Optimizing Online Advertising

Google Inc.

  • Provides products and services related to the Internet
    • Mission: “… to organize the world’s information and make it universally accessible and useful.”
  • Most widely known for its search engine
    • User enters a query, Google returns links to websites that best fit query

History of Google

  • 1996 - Sergei Brin and Larry Page, graduate students at Stanford, working on a research project
    • How to measure importance of any webpage using links on the internet
  • 1998 - Incorporated Google as a company and received first funding; database of 60 million webpages

  • 2005 - Initial Public Offering

  • 2007 - Google acquires YouTube and other companies

  • 2013 - More than 1 billion unique monthly visitors

Google’s Business Model

  • Google search engine is free to use, so how does Google make money?

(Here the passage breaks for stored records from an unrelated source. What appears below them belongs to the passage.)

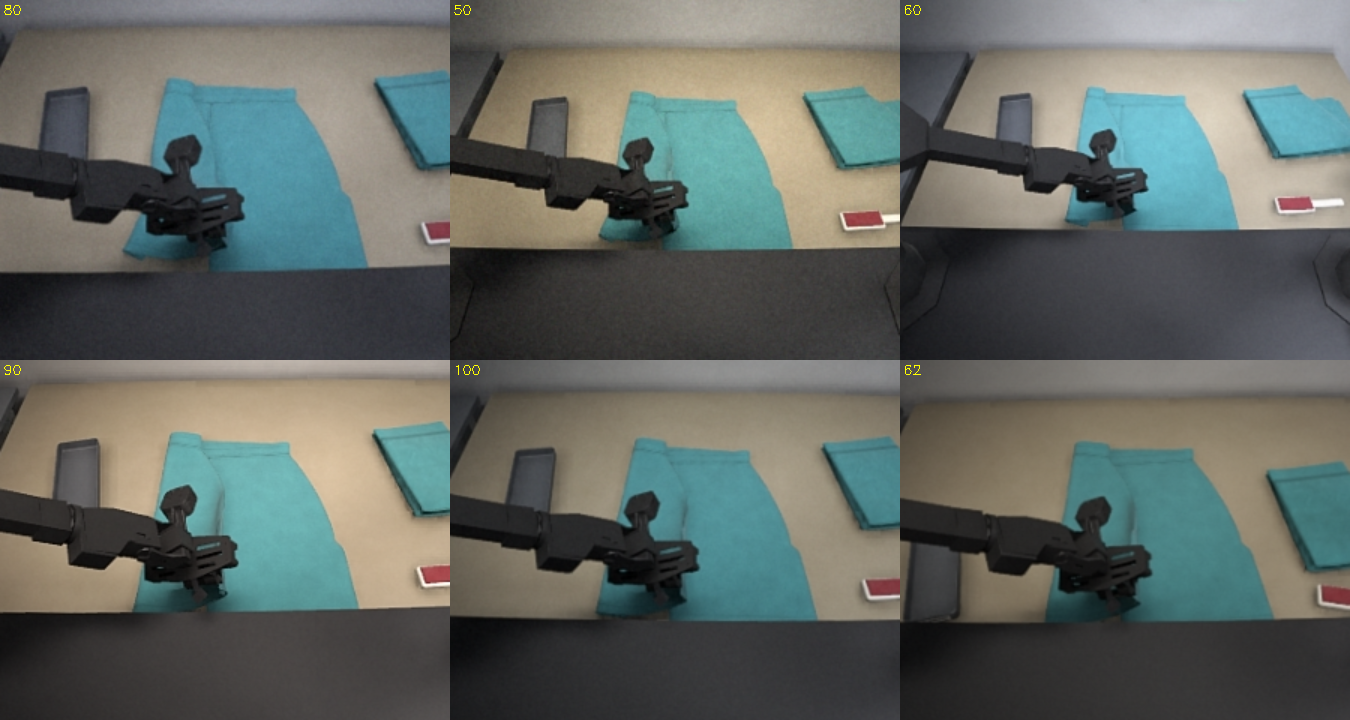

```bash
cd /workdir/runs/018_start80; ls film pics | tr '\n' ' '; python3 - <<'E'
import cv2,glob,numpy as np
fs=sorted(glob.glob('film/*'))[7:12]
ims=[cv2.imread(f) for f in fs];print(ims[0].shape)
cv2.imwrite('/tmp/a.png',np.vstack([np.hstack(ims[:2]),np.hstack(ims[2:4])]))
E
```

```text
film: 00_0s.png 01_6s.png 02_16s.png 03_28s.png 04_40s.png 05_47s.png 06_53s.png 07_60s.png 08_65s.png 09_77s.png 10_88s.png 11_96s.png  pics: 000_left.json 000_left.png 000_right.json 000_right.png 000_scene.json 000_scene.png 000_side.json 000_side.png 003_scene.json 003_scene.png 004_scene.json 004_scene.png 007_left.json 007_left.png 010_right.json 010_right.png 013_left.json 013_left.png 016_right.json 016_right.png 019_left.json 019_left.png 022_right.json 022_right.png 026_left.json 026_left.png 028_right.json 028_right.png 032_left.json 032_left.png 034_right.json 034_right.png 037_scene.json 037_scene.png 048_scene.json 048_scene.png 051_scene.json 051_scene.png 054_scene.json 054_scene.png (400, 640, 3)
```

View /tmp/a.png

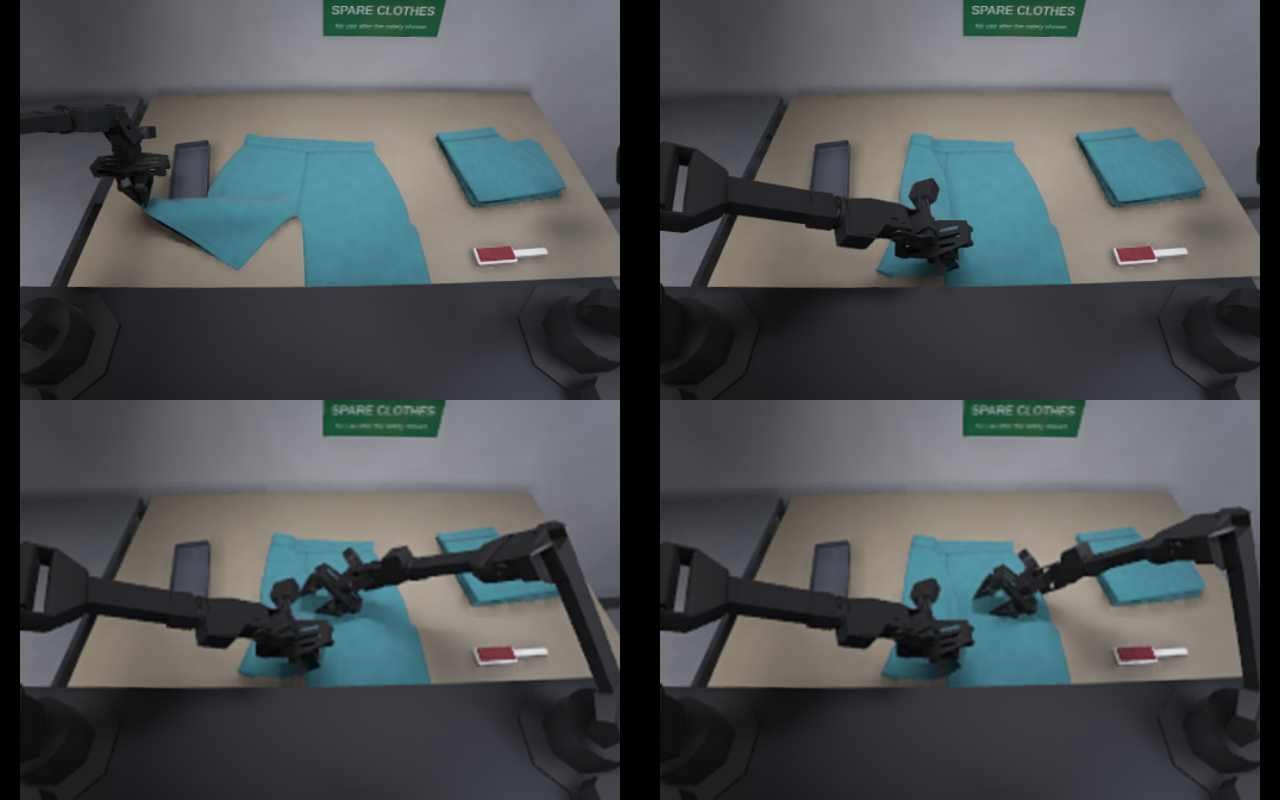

  • Answer: online advertising

Google Advertising - AdWords

  • Why do companies advertise on Google?
    • Google receives heavy traffic
    • Search pages are formatted in a very clean way
    • Companies can choose which type of queries their adds will be displayed for; better targeting
  • 97% of Google’s revenues come from AdWords

How does Advertising on Google work?

  • Advertisers place bids for different queries in an auction

  • Based on bids and quality save (fit of advertiser and ad to the queries), Google decides price-per-click of each advertisers and each query

  • Google then decides how often to display each ad for each query

Price-per-click (PPC)

  • For each query, Google decides each advertiser’s price-per-click (PPC)
    • How much advertiser pays Google when user clicks ad for that query
  • Each advertiser also species a budget
    • Each time user clicks on advertiser’s ad, budget is depleted by PPC amount

Example of price-per-click

Click-through Rate (CTR)

  • Advertiser only pays Google if the user clicks on the ad

  • The probability that a user clicks on an advertiser’s ad is the click-through rate (CTR)
    • Can also think of as “clicks per user”

Example of click-through rate

Average Price Per Display

  • Average amount that an advertiser pays each time its ad is shown is PPC x CTR

How average per display works

Query estimates

  • Google does not control how many times a query will be requested - driven by users!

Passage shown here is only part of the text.